(N.): Vraag gesteld in 't Nederlands - (Fr.): Vraag gesteld in 't Frans
Een vrouwelijk gemeenteraadslid is in moederschapsverlof en krijgt, zoals wettelijk bepaald, een moederschapsuitkering.
Die uitkering krijgt ze alleen, wanneer ze haar mandaat als gemeenteraadslid tijdens de periode van moederschapsverlof niet uitoefent.
Bij ziekteverlof kan een gemeenteraadslid, mits een attest van de dokter, wel het mandaat uitoefenen.
Graag kreeg ik van de geachte minister een antwoord op volgende vragen :
1. Kan hij deze regeling bevestigen ?
2. Is er een verklaring voor deze regeling ?
3. Is volgens hem een aanpassing van deze regeling aangewezen ?
Antwoord : In antwoord op haar vraag kan ik het geachte lid bevestigen dat de gerechtigde tijdens de periode van moederschapsrust (15 weken of 17 weken bij de geboorte van een meerling) geen activiteit mag uitoefenen. Om de moederschapsuitkeringen te kunnen ontvangen, moet zij dus haar activiteit van gemeenteraadslid stopzetten.
Artikel 115 van de gecoördineerde wet van 14 juli 1994 betreffende de verplichte verzekering voor geneeskundige verzorging en uitkeringen, bepaalt immers dat een tijdvak van moederschapsrust enkel in aanmerking kan worden genomen op voorwaarde dat de gerechtigde alle werkzaamheid (of de gecontroleerde werkloosheid) heeft onderbroken.
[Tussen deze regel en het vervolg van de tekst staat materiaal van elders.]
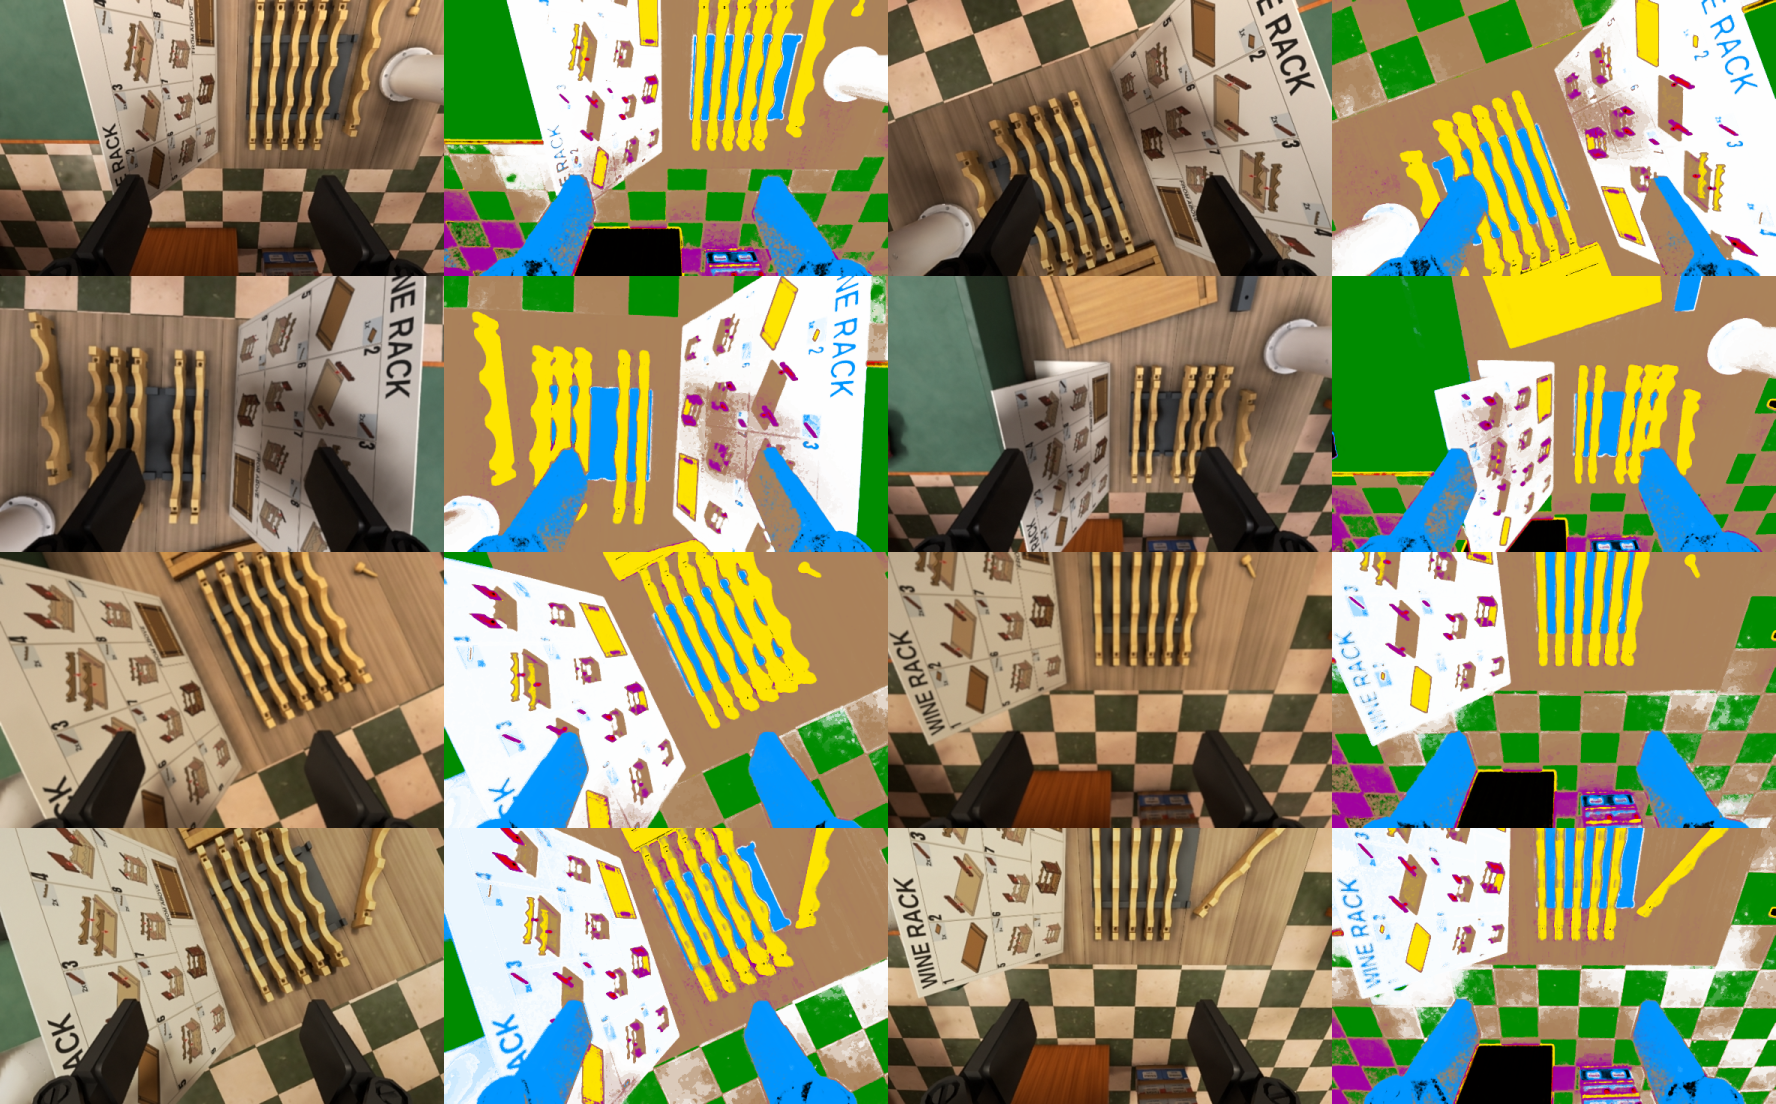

In tegenstelling tot hetgeen in geval van arbeidsongeschiktheid bepaald is (artikel 100, § 2, van de gecoördineerde wet van 14 juli 1994), heeft de wetgever de Koning geen bevoegdheid gegeven om te bepalen welke activiteiten al dan niet mogen worden uitgeoefend.
De wetgever achtte het voor de gezondheidstoestand van de (aanstaande) moeder en deze van haar (ongeboren) kind aangewezen in een volledige stopzetting van de activiteiten te voorzien, opdat de betrokkene gedurende een voldoende lange periode kan rusten. Ik meen dat deze motivatie tot op vandaag stand houdt en zie niet in waarom de bestaande regelgeving hierover zou moeten worden versoepeld.